Attack on a Broad Front
The HIPAA privacy rules allow a plan sponsor to designate all its plans subject to HIPAA as a single plan, for HIPAA privacy compliance purposes. In almost all cases this makes great sense. Aggregate all the sponsor’s plans for compliance purposes, even if some plans have a later compliance date. The plans will then have a single, comprehensive privacy policy and procedure, a single privacy official designation, and often even a comprehensive privacy notice.
Don’t Sweat the A-Bomb From the Government or Employees
Most early HIPAA seminars opened with an explanation of HIPAA’s penalty scheme (the scheme authorizes sizeable monetary penalties, and even jail time for deliberate, egregious violations). The tactic likely was designed to grab the attention of those in attendance, but in most cases served merely to frighten.
The reality is that employees cannot sue a plan or plan sponsor under HIPAA. HIPAA confers no individual “cause of action” under the law. Enforcement of the HIPAA privacy scheme is vested solely in HHS’s Office of Civil Rights. While some lawyers have argued that state courts might begin to borrow the HIPAA scheme as the state law “standard of care” in lawsuits that employees might bring, we think this scenario - if it occurs at all - will evolve only over many years.
HHS, for its part, has said publicly that at least early on its focus on audit will be to identify compliance problems and to help covered entities (providers and plans) come into compliance.

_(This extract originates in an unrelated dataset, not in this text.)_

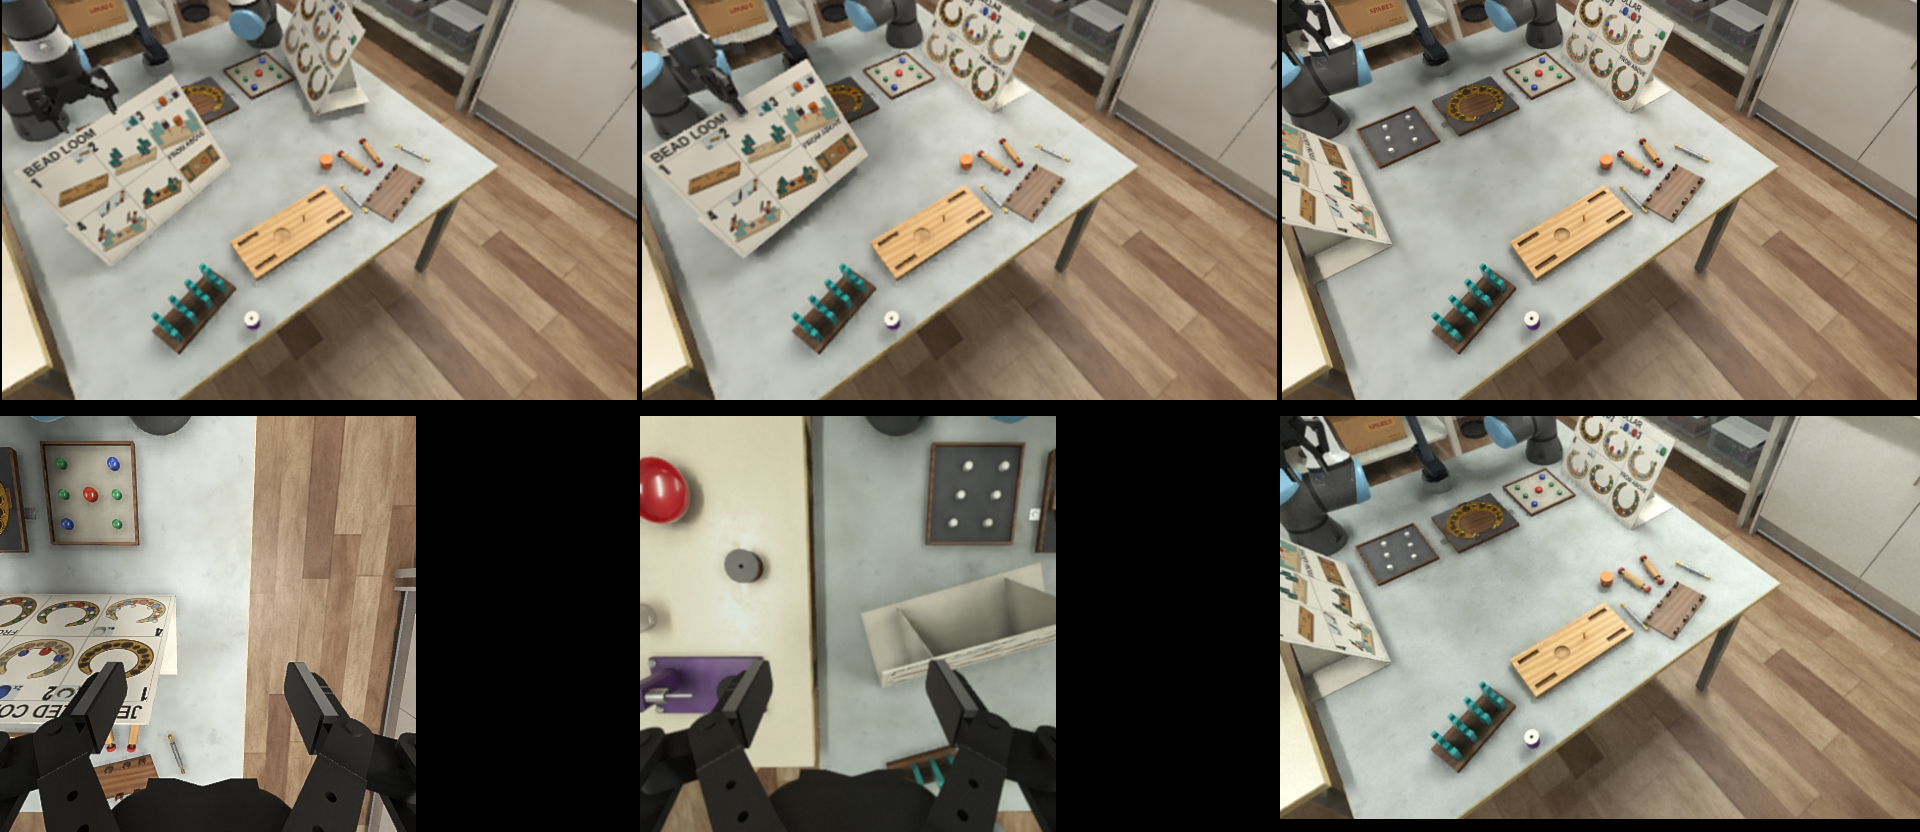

And for several reasons we think HHS’s audit initiatives are more likely to focus on providers than employer-sponsored plans, particularly self-insured plans.
Don’t Worry. Be Happy.
Perhaps we should not be quite so glib. But we think most health plan sponsors, if they do just a little homework, and assess their true needs, will find that HIPAA privacy compliance for their plans can be had practically, efficiently, and cost-effectively, and without the bloodshed they may have been led to believe is inevitable.